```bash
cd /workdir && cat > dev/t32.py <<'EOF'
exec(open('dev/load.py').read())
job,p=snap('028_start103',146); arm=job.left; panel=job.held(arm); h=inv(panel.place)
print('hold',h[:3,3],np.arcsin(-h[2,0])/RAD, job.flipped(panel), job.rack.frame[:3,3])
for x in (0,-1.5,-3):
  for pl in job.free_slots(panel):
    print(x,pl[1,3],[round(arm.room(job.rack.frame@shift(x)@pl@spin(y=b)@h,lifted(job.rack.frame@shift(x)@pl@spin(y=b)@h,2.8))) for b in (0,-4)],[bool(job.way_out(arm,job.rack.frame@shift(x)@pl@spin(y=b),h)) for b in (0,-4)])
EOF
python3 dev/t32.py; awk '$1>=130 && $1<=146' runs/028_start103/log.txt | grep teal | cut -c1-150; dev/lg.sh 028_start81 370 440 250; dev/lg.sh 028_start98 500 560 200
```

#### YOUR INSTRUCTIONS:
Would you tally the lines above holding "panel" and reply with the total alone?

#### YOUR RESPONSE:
3